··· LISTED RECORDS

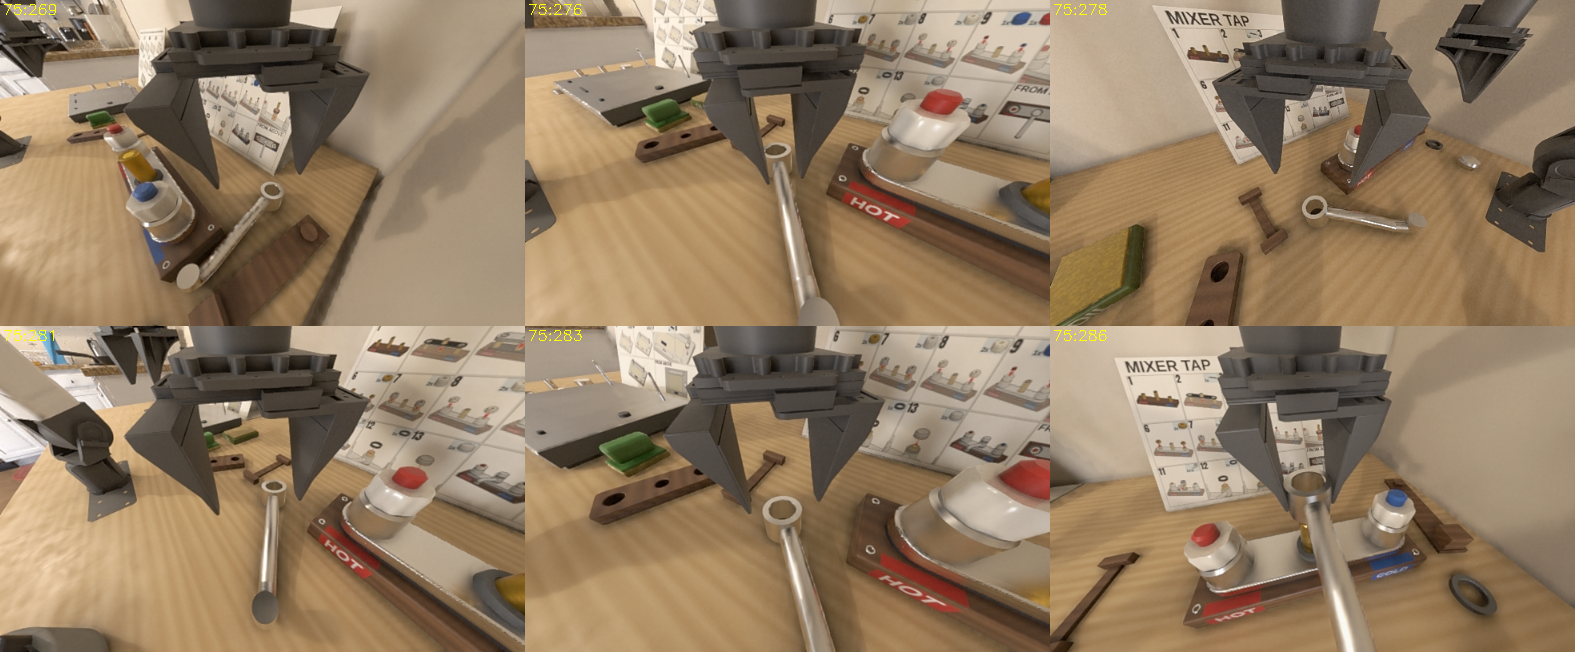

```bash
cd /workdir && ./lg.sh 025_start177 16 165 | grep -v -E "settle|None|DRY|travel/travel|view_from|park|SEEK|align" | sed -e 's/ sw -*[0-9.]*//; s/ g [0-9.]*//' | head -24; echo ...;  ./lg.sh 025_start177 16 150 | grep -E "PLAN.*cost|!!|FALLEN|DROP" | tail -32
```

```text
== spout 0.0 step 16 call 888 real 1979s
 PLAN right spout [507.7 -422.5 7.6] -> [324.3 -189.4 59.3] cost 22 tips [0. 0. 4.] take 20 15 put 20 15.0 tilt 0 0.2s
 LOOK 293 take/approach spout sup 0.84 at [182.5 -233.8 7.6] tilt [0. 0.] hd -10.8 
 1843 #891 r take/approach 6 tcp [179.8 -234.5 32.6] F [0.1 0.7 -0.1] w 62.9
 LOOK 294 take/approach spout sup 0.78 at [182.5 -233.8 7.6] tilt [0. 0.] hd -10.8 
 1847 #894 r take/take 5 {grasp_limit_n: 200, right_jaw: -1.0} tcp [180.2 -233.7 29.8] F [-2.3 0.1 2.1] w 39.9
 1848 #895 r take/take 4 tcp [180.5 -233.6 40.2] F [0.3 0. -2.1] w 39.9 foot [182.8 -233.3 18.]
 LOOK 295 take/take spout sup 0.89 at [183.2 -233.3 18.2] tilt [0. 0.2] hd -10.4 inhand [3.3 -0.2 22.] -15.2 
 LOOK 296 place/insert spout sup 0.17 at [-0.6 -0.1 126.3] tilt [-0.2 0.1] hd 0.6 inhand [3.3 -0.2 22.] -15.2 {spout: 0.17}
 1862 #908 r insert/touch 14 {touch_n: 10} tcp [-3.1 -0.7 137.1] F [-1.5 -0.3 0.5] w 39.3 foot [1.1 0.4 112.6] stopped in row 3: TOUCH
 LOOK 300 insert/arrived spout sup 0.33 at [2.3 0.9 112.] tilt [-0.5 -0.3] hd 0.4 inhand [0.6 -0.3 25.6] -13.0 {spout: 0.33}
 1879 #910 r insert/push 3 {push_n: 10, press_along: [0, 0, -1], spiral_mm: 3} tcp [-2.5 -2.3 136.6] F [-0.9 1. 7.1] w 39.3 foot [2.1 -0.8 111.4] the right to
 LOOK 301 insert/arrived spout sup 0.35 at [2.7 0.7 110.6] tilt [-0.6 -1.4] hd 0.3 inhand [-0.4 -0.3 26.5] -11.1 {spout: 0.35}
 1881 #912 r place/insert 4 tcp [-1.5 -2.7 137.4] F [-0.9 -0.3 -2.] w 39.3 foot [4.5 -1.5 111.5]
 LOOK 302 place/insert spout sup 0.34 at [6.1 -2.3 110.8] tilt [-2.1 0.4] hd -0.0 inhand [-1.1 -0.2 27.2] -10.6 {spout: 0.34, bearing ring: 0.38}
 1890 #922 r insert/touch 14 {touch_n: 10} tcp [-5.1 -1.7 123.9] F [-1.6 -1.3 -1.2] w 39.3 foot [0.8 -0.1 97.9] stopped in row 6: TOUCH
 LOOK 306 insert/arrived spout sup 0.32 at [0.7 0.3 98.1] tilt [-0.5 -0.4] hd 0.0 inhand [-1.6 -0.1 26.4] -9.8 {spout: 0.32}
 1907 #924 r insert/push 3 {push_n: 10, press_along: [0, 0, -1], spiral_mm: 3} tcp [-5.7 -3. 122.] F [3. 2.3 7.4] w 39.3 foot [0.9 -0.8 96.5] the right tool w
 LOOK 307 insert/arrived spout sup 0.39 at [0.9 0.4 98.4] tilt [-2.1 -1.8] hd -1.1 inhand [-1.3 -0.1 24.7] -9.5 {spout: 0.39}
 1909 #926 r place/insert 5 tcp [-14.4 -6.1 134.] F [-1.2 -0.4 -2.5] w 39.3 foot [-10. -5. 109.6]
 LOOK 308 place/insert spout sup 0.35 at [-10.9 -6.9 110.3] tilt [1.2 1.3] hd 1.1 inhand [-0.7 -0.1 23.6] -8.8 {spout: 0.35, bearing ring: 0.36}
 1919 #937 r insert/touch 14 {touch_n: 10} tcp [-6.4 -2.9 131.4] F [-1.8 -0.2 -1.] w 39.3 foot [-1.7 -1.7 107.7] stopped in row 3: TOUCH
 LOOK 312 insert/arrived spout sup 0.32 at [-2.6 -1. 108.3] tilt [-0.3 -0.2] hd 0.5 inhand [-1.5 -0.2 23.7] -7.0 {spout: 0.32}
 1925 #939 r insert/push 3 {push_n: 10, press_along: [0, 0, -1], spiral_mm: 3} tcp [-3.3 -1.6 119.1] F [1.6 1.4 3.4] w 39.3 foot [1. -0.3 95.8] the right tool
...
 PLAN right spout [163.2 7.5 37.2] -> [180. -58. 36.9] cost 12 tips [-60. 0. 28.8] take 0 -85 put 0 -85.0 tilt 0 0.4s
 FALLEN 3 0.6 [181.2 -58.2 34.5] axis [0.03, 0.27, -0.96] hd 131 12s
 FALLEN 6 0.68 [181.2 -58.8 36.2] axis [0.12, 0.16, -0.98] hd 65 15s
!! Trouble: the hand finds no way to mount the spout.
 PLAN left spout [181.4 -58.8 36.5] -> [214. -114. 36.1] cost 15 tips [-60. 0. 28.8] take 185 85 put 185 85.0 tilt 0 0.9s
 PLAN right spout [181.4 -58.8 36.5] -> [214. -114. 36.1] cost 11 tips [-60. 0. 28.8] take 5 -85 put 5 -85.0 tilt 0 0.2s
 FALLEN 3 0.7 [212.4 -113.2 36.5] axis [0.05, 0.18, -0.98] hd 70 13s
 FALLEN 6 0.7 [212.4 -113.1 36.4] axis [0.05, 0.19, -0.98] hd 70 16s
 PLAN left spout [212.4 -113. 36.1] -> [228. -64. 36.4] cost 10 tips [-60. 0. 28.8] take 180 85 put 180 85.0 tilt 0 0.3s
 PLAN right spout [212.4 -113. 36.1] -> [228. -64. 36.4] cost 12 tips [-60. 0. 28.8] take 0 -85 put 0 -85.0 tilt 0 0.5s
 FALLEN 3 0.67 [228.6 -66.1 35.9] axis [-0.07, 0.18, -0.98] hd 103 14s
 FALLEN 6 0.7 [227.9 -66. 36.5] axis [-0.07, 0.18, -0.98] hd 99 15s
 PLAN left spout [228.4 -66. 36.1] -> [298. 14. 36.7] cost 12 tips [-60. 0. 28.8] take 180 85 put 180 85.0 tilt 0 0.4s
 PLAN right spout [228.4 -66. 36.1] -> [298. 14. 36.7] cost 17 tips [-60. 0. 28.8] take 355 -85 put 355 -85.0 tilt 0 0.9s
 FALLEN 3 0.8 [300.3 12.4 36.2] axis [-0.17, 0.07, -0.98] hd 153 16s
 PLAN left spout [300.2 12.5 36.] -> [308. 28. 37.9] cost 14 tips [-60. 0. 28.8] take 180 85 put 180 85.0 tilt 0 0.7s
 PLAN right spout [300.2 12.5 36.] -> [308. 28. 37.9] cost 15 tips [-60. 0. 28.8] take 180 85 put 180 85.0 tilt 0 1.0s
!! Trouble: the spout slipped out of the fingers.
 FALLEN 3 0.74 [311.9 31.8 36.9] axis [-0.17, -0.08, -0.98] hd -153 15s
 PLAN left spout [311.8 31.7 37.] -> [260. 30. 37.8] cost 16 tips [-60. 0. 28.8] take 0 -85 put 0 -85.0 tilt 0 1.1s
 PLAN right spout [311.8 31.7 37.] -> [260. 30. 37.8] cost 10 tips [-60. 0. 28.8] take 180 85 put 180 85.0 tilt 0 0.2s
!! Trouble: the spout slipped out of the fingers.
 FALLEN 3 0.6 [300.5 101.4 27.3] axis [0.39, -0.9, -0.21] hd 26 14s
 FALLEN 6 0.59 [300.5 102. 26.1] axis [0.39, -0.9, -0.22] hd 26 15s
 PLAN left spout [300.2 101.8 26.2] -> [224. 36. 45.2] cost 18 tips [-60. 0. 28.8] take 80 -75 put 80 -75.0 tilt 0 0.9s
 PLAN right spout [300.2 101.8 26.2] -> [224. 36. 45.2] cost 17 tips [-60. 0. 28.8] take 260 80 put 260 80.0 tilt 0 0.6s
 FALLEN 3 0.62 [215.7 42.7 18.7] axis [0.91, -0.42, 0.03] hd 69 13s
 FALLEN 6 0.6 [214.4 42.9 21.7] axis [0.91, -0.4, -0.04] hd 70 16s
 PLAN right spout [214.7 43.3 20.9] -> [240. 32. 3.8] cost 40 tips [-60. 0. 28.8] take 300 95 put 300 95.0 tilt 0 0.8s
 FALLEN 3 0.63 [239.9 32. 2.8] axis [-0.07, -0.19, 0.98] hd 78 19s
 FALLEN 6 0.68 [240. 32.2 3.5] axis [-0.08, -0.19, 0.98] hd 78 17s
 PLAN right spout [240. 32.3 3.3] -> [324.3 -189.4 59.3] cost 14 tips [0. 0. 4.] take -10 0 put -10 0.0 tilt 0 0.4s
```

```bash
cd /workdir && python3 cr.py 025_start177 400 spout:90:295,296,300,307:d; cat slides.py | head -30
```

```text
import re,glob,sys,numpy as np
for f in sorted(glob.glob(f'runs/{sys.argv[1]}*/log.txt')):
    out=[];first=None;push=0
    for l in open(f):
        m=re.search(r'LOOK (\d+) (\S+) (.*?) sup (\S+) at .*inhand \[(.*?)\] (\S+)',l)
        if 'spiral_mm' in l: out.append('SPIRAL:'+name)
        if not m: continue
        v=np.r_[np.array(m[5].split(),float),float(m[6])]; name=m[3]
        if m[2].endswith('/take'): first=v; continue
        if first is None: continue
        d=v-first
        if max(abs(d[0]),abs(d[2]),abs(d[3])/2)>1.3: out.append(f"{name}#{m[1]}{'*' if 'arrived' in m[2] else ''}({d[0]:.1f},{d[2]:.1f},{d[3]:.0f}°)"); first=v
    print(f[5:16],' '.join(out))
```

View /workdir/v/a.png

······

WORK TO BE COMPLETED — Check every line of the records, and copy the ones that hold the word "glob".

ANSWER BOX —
import re,glob,sys,numpy as np
for f in sorted(glob.glob(f'runs/{sys.argv[1]}*/log.txt')):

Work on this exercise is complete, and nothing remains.